Podczas ostatniego wyścigu w Bahrajnie Mercedes po raz pierwszy w tym roku użył poleceń zespołowych nakazując Valtteriemu Bottasowi ustąpienie miejsca szybszemu Lewisowi Hamiltonowi.
Brytyjczyk w poprzednim roku został skrytykowany za ignorowanie instrukcji zespołu w Abu Zabi, gdy walczył o mistrzostwo z Nico Rosberga. Teraz jak przyznaje pomoże Mercedesowi zaangażowanemu w walce o tytuł z Ferrari.
- Nasze podejście jest takie, że to zespół musi wygrać - powiedział Hamilton. - Musimy pracować jak drużyna nie tylko w wyjątkowych sytuacjach. Wygrywamy dla zespołu, nie dla siebie.

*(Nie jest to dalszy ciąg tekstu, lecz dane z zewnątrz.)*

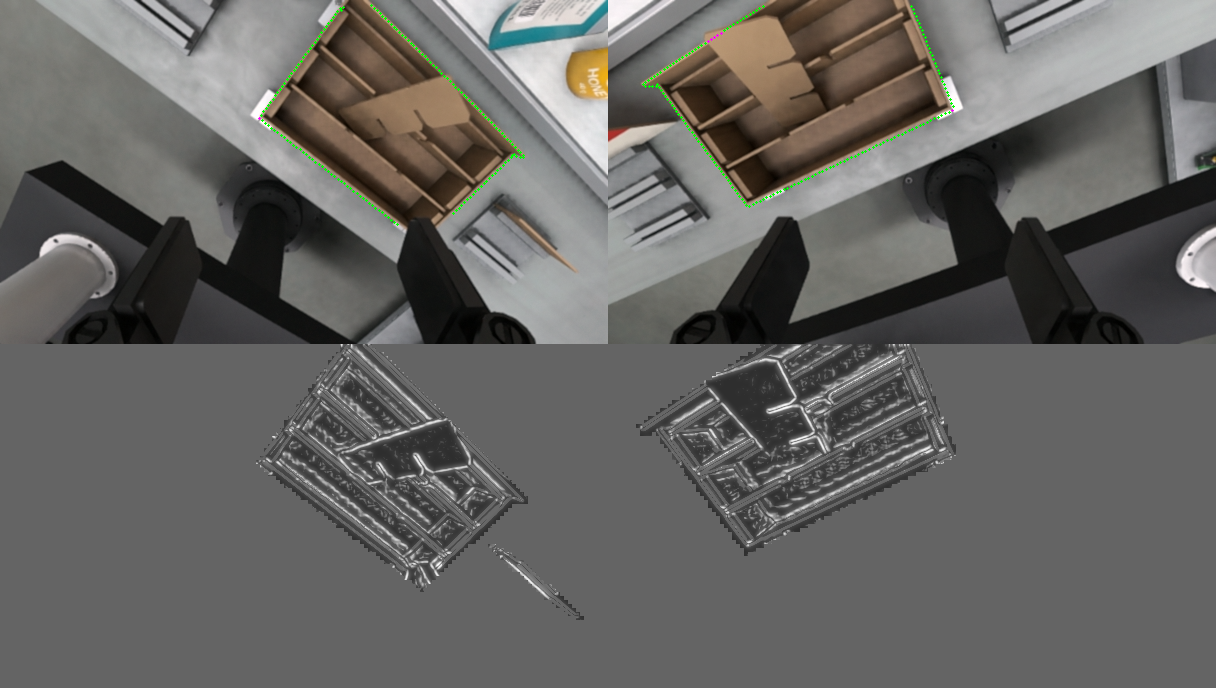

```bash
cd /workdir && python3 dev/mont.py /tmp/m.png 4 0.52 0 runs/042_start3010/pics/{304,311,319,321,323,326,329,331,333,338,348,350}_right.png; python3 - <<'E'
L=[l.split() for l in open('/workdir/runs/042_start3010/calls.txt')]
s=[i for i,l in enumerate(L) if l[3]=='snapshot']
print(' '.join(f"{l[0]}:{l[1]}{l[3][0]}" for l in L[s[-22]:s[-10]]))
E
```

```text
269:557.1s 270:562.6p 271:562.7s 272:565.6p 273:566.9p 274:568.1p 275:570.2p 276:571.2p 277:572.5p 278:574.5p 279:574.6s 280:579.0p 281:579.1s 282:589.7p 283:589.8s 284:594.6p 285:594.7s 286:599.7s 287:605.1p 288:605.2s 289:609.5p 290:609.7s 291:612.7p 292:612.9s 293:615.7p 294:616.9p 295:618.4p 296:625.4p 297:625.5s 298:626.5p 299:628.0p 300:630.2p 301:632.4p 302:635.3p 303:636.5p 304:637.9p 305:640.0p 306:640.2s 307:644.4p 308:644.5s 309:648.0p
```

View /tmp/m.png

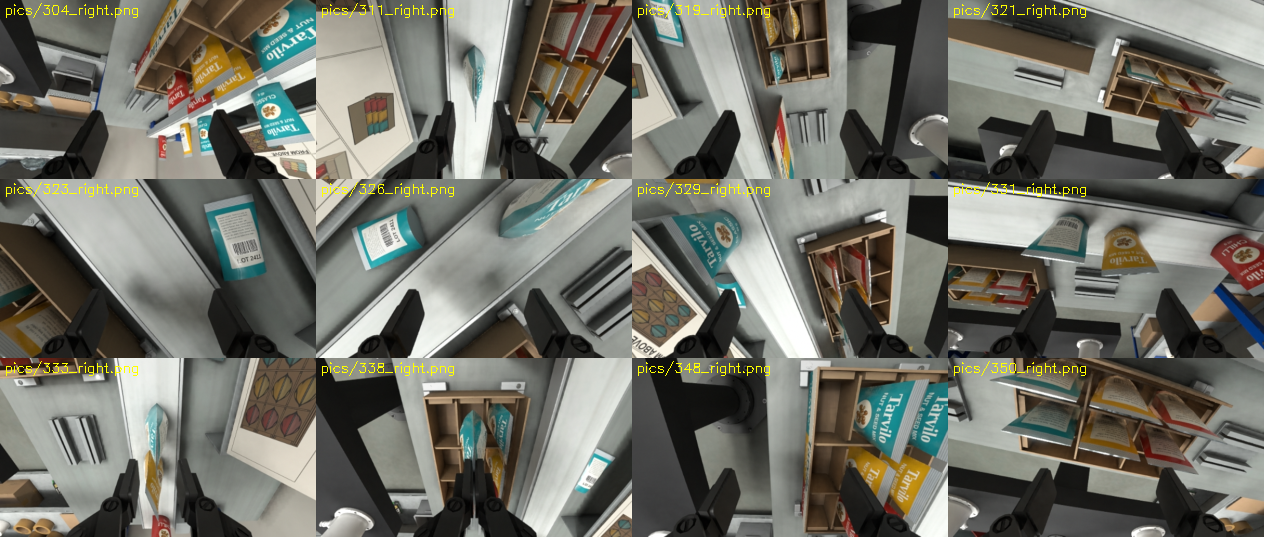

- Chcemy zakończyć sezon przed Ferrari i aby to zrobić musimy ze sobą współpracować bardziej niż kiedykolwiek - podkreślił.
Lewis Hamilton po trzech wyścigach wysunął się wyraźnie na lidera Mercedesa gromadząc w swoim dorobku 61 punktów, o 23 więcej niż Valtteri Bottas. Brytyjczyk traci siedem oczek do Sebastiana Vettela w rywalizacji indywidualnej.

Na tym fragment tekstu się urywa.